Feito este interregno regressemos à conversa com o meu simpático interlocutor que repetidas vezes evoca a predominância portuguesa durante o período mogol, lembrando essa figura ímpar que foi o padre João Cabral, a respeito do qual, e a uma pequena parte das suas aventuras, já aqui dedicámos muitos metros de prosa. Se há missionário que merece um estudo aprofundado e apurado da sua vida e acção é este jesuíta natural de Celorico da Beira. Cabral era um homem muito santo e interessado na missão e muito fez pela população local. Sobreviveria ao cerco de Hugli e deixaria imortalizado o seu testemunho uma carta que deve estar no Vaticano ou na sede dos jesuítas em Roma. O padre Toni Kariatal aconselha-nos depois a visitar aquele que é certamente o edifício mais emblemático de Hooghly do período mogol. Chamam-lhe Imambara (“residência dos anjos”) e, no fundo, trata-se de uma mesquita com madraça acoplada, ambas de culto xiita. Bansberia é outro dos locais de visita obrigatória. Dizem-me que nas paredes de um dos templos locais estão representados soldados portugueses. «As pessoas de lá certamente o informarão melhor», diz o padre Kariatal com aquela cândida certeza de quem não tem a certeza de nada mas garante que tem.

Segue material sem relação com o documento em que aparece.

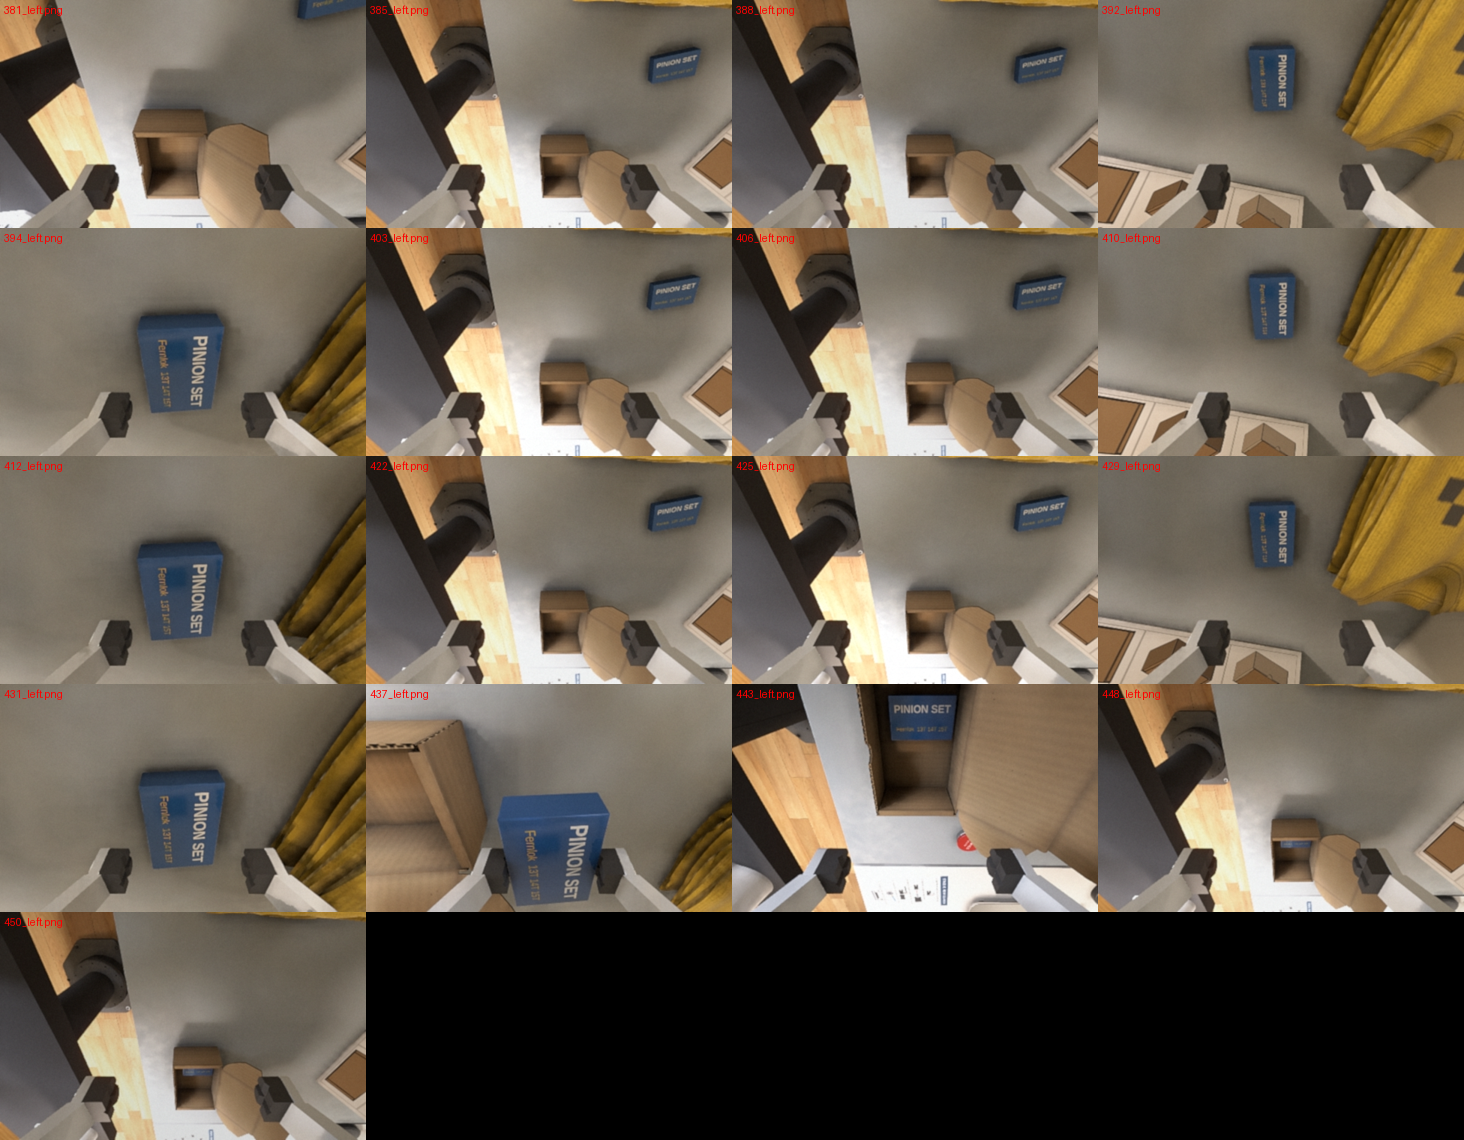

Outrora uma das principais aldeias da lendária Saptagram, o principal porto e complexo comercial da região (onde os mercadores lusos inicialmente se instalaram), Bansberia deve a sua fama actual ao templo Hangseshwari, com um estilo arquitectónico sui generis e treze minaretes em forma de botão de flor lótus. Fazem lembrar as cúpulas “bolbos de cebola” das igrejas ortodoxas da Rússia. A imortalização dos nossos soldados de outrora fica num outro templo, o de Vasudeva, com cornijas curvas e uma torre octogonal, construído em terracota em 1679 e, lamentavelmente, de acesso interdito a todos os não hindus. Em Tribeni, local sacralizado pelos Vedas, não muito longe de Hooghly, a mesquita de Zafar Khan Ghazi, de estrutura oblonga, é um dos únicos exemplos sobreviventes de estilo de construção, com tijolos e pedras, introduzido pelos muçulmanos em Bengala que substituiria o tradicional estilo hindu de colocar pedras retangulares umas sobre as outras e sem recorrer à argamassa. As pedras usadas nesta mesquita provêm de templos hindus arrasados, como o evidenciam várias figuras de divindades hindus esculpidas nalgumas das peças.